The sale of Sallie Mae to a group of investors that includes JP Morgan Chase and Bank of America should confirm to members of Congress that it is time to pull the plug on what has been a huge ripoff of taxpayers and college students.
Sallie ŸMae became a valuable enough business to warrant a $25 billion purchase price in part because its lucrative loan portfolio, estimated as high as $142 billion, is guaranteed by the federal government. That guarantee, in turn, ensures what has turned out to be in the past two decades a relatively low-risk investment, as graduating college students get jobs that enable them to repay the loans with few defaults.
But the icing on the cake was the success Sallie Mae had, after directing more than $877,000 to the election campaigns of President Bush and congressional candidates in 2004 and 2006, in getting the Republican-dominated Congress to allow it to charge interest rates on loans that ensured it a fat profit.
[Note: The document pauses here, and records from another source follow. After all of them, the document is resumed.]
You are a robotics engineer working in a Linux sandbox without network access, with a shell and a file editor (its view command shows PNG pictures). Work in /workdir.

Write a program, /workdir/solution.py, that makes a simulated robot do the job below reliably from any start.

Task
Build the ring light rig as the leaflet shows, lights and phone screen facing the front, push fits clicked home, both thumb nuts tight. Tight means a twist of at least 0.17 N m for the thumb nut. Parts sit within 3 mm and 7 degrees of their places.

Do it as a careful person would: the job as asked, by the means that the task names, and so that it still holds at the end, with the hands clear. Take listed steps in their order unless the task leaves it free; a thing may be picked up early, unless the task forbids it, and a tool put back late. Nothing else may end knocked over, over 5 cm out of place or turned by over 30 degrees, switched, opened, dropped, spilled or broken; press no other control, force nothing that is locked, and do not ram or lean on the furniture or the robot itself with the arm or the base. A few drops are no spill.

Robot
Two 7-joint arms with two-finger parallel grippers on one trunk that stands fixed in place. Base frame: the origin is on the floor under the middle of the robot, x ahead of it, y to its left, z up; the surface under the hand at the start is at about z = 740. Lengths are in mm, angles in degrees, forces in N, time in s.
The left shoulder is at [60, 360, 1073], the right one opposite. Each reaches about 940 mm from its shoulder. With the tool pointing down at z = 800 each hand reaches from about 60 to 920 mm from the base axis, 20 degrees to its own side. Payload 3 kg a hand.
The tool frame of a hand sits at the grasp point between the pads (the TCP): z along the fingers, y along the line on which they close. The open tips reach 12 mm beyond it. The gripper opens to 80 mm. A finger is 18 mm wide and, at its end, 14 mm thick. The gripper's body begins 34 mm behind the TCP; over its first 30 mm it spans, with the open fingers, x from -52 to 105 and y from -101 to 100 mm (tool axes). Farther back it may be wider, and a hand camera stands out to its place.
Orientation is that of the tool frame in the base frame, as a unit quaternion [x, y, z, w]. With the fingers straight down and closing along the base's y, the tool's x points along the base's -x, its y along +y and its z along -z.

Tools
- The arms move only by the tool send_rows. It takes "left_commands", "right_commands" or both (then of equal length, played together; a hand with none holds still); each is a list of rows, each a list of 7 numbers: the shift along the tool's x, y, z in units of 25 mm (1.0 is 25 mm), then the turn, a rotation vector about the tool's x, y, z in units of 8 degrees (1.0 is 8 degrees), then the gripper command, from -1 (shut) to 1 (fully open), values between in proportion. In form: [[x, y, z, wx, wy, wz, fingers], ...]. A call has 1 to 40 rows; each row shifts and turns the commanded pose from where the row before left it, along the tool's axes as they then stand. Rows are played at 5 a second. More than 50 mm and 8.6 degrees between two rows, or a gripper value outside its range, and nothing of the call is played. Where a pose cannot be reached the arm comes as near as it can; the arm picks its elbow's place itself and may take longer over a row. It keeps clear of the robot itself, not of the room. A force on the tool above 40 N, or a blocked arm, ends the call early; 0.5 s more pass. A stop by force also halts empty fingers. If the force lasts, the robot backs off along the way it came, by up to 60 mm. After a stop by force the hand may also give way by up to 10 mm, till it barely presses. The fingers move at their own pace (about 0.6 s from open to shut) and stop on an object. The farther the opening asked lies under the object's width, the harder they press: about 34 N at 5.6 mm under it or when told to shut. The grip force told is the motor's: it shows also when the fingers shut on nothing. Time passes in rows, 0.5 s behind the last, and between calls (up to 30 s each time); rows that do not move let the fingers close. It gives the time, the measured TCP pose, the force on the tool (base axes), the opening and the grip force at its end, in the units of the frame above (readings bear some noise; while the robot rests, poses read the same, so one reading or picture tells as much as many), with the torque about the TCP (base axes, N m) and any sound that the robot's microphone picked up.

That profit was fat enough, in fact, for its former board chairman, Albert L. Lord, to collect $228 million worth of salary and stock options in 2005 and for its current chairman, Thomas J. Fitzpatrick, to have received $180 million in total compensation, according to The New York Times .
This is, in other words, Reaganesque obsequiousness to private interests writ large: A public-interest goal—low-cost and widespread access to college tuition financing—turned into a license to print money for high-priced executives and investors, leaving students and taxpayers stuck with the bill. . . .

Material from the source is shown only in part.